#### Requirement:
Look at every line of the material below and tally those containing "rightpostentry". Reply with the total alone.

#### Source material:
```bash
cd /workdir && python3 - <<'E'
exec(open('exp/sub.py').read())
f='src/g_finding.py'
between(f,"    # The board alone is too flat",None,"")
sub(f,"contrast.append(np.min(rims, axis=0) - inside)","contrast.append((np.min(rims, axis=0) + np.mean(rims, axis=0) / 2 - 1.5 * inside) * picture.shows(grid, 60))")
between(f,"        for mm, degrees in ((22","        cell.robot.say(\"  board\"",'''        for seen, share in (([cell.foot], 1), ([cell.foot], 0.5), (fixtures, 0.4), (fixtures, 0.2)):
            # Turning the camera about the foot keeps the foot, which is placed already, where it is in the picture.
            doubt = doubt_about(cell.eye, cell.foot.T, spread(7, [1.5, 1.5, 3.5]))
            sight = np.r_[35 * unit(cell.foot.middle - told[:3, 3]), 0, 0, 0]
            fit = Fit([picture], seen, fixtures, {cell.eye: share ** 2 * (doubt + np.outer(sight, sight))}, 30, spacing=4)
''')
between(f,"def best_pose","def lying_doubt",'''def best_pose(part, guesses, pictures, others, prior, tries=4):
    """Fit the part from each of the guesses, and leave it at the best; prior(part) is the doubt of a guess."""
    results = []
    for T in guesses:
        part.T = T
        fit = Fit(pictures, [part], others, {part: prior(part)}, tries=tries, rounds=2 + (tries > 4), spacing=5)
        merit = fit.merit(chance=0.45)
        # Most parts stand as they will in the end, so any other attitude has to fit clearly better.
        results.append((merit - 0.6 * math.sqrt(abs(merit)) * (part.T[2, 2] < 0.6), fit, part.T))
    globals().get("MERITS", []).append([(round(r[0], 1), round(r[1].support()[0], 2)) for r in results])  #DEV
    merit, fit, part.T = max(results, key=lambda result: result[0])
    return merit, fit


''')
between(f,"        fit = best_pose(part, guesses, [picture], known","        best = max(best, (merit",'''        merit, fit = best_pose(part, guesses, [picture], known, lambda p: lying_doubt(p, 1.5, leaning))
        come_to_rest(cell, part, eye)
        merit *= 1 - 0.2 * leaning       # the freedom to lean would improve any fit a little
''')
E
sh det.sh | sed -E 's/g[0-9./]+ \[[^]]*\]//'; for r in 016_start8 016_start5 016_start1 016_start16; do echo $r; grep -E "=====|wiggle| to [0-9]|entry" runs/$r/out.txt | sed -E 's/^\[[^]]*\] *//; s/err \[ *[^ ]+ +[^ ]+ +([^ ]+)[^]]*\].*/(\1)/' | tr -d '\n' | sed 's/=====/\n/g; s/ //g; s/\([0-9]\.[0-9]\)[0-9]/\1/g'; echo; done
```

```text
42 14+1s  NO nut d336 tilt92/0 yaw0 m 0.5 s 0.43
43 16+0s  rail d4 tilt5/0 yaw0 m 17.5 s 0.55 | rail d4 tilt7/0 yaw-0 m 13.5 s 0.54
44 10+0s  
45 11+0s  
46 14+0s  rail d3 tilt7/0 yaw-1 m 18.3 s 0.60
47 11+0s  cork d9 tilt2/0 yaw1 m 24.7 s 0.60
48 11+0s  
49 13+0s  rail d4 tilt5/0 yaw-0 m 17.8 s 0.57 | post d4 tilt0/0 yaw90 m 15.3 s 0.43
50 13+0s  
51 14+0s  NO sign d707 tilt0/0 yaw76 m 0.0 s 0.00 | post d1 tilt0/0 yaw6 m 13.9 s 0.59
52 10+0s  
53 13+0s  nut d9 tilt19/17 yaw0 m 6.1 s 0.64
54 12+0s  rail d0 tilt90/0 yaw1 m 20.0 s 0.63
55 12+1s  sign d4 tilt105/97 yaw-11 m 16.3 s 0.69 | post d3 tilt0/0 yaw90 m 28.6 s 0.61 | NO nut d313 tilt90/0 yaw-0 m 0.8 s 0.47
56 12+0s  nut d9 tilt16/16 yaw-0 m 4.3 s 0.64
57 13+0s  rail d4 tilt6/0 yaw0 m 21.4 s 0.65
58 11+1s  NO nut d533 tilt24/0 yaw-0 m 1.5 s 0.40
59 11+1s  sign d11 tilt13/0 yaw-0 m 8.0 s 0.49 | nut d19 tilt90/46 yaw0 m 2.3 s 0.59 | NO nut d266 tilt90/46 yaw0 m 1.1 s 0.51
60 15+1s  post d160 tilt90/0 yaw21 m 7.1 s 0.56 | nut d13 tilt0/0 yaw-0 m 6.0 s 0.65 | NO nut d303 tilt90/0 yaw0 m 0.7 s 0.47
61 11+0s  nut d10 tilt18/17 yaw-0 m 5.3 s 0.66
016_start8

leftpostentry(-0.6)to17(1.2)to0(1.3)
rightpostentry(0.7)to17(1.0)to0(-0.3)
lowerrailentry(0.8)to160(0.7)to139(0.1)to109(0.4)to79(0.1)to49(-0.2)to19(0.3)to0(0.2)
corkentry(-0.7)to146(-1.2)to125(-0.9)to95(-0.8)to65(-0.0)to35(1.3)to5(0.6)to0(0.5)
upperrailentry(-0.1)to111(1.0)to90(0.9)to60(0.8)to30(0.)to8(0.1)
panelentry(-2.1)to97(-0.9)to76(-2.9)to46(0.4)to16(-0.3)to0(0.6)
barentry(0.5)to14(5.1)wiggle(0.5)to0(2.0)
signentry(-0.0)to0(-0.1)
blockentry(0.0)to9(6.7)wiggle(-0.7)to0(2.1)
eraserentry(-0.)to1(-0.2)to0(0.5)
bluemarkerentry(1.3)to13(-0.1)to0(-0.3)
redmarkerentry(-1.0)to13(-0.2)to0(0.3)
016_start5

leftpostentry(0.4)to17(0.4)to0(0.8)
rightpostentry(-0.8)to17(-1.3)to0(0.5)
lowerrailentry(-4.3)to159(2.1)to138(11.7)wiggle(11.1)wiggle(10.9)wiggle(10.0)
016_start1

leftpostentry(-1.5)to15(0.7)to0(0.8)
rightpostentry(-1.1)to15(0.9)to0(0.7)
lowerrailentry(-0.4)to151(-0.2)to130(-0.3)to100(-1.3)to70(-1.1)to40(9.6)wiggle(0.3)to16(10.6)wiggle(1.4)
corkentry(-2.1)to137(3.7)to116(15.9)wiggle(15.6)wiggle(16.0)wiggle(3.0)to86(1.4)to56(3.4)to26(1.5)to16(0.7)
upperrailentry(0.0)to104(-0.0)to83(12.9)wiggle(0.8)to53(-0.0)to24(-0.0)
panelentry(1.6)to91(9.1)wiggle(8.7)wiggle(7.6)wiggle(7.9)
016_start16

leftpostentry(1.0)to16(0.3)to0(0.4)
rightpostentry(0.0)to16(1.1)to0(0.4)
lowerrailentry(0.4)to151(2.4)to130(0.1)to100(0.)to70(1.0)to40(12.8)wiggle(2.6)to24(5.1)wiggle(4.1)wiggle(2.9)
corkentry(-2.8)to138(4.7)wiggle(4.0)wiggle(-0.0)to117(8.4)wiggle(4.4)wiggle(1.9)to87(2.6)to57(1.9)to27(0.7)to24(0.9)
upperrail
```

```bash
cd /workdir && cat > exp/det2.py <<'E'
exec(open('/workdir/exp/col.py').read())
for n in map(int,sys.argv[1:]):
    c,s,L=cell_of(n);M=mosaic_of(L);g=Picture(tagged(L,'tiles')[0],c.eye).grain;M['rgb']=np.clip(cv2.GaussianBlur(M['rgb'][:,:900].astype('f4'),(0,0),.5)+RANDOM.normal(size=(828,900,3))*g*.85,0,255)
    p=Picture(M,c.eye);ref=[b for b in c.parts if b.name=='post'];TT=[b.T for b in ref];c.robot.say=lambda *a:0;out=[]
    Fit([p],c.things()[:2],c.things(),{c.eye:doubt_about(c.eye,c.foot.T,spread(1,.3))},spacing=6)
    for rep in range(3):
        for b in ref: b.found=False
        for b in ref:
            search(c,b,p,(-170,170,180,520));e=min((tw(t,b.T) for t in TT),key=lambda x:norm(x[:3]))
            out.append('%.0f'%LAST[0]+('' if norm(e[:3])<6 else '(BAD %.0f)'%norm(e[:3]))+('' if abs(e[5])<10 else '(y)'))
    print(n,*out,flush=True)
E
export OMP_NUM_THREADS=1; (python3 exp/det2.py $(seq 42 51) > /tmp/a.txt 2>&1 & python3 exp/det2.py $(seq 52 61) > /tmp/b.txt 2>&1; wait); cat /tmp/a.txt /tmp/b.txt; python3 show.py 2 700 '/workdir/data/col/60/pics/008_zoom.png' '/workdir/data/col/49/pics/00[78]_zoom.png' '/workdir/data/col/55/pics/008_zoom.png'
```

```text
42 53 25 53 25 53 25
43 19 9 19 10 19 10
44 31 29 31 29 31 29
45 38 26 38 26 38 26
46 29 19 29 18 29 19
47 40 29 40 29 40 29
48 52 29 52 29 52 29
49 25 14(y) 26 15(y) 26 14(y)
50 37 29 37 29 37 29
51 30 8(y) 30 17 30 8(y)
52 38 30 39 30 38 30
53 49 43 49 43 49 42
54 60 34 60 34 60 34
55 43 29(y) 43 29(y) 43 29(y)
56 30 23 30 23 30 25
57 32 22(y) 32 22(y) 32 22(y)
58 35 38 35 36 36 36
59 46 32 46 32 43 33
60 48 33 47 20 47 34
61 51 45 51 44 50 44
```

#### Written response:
4